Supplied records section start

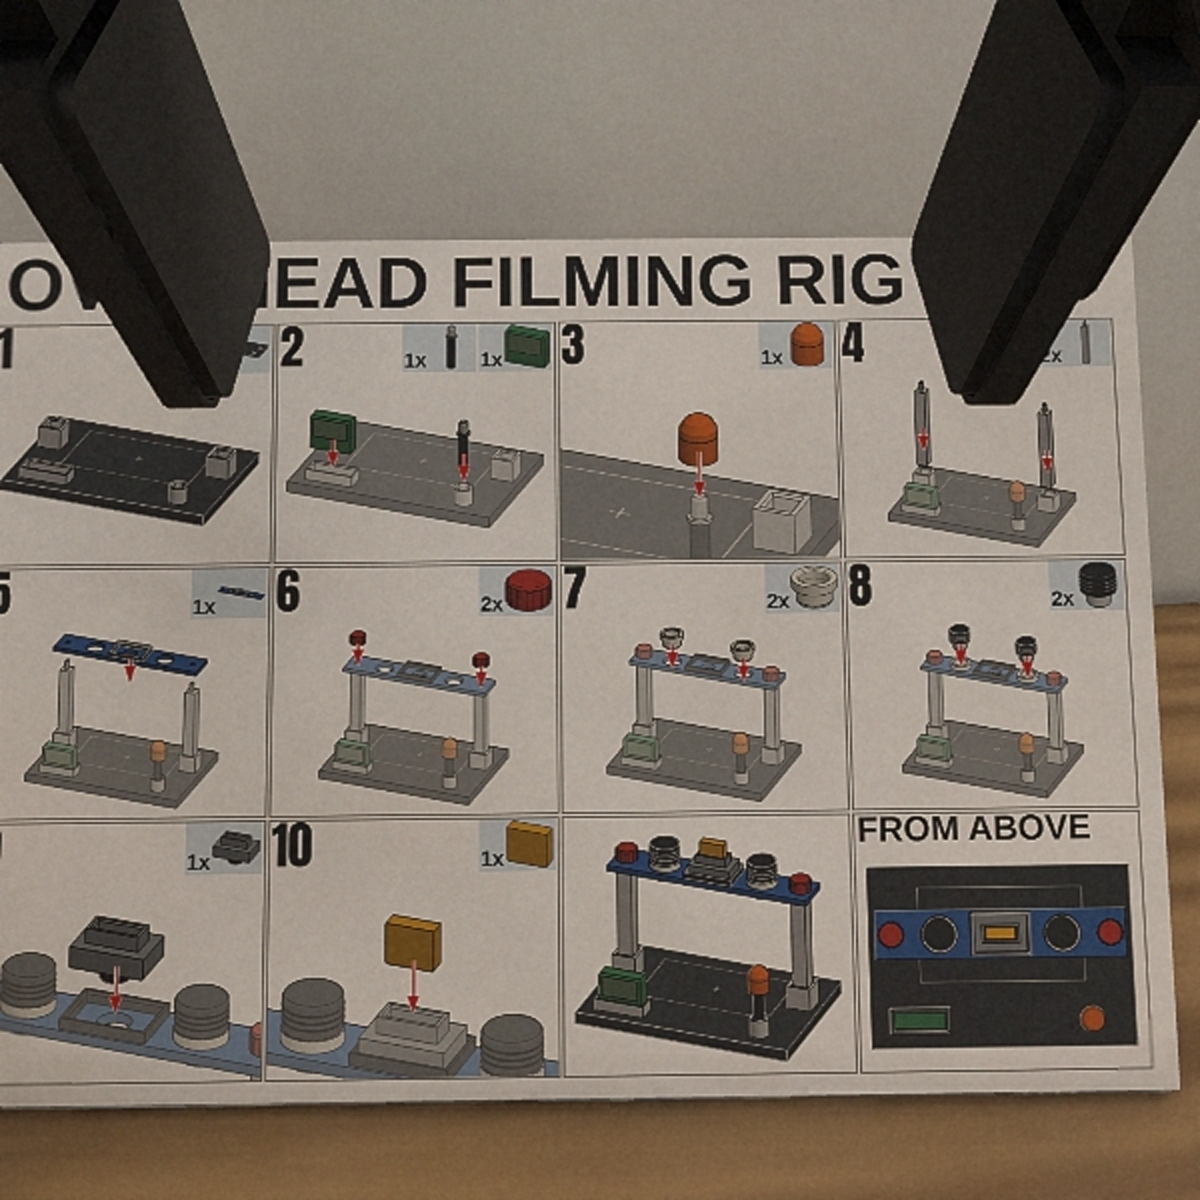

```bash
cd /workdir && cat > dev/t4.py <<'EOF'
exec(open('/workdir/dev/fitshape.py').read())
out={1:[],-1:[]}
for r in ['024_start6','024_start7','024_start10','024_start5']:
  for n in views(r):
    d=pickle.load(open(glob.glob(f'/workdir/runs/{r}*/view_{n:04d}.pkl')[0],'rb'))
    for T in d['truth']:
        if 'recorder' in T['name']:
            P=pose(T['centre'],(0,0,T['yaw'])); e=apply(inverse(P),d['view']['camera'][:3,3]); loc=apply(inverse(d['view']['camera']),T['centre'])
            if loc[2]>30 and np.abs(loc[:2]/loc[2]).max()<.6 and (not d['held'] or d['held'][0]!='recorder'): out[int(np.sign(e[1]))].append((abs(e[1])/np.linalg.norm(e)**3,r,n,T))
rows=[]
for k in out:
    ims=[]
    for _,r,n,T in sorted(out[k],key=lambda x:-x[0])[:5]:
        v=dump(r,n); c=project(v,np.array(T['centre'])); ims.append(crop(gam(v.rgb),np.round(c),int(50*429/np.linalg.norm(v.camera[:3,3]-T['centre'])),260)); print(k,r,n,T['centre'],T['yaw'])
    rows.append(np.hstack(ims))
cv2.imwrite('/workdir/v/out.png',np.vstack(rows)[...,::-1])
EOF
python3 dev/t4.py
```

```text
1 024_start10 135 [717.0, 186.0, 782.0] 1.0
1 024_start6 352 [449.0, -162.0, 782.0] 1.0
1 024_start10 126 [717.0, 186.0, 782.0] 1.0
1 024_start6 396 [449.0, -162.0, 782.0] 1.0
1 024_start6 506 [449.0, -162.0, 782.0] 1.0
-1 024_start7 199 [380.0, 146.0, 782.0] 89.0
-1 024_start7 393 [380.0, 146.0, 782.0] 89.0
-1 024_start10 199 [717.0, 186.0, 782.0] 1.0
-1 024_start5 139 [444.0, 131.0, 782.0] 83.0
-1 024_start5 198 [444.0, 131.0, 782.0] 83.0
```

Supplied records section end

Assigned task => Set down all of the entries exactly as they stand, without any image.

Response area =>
```bash
cd /workdir && cat > dev/t4.py <<'EOF'
exec(open('/workdir/dev/fitshape.py').read())
out={1:[],-1:[]}
for r in ['024_start6','024_start7','024_start10','024_start5']:
  for n in views(r):
    d=pickle.load(open(glob.glob(f'/workdir/runs/{r}*/view_{n:04d}.pkl')[0],'rb'))
    for T in d['truth']:
        if 'recorder' in T['name']:
            P=pose(T['centre'],(0,0,T['yaw'])); e=apply(inverse(P),d['view']['camera'][:3,3]); loc=apply(inverse(d['view']['camera']),T['centre'])
            if loc[2]>30 and np.abs(loc[:2]/loc[2]).max()<.6 and (not d['held'] or d['held'][0]!='recorder'): out[int(np.sign(e[1]))].append((abs(e[1])/np.linalg.norm(e)**3,r,n,T))
rows=[]
for k in out:
    ims=[]
    for _,r,n,T in sorted(out[k],key=lambda x:-x[0])[:5]:
        v=dump(r,n); c=project(v,np.array(T['centre'])); ims.append(crop(gam(v.rgb),np.round(c),int(50*429/np.linalg.norm(v.camera[:3,3]-T['centre'])),260)); print(k,r,n,T['centre'],T['yaw'])
    rows.append(np.hstack(ims))
cv2.imwrite('/workdir/v/out.png',np.vstack(rows)[...,::-1])
EOF
python3 dev/t4.py
```

```text
1 024_start10 135 [717.0, 186.0, 782.0] 1.0
1 024_start6 352 [449.0, -162.0, 782.0] 1.0
1 024_start10 126 [717.0, 186.0, 782.0] 1.0
1 024_start6 396 [449.0, -162.0, 782.0] 1.0
1 024_start6 506 [449.0, -162.0, 782.0] 1.0
-1 024_start7 199 [380.0, 146.0, 782.0] 89.0
-1 024_start7 393 [380.0, 146.0, 782.0] 89.0
-1 024_start10 199 [717.0, 186.0, 782.0] 1.0
-1 024_start5 139 [444.0, 131.0, 782.0] 83.0
-1 024_start5 198 [444.0, 131.0, 782.0] 83.0
```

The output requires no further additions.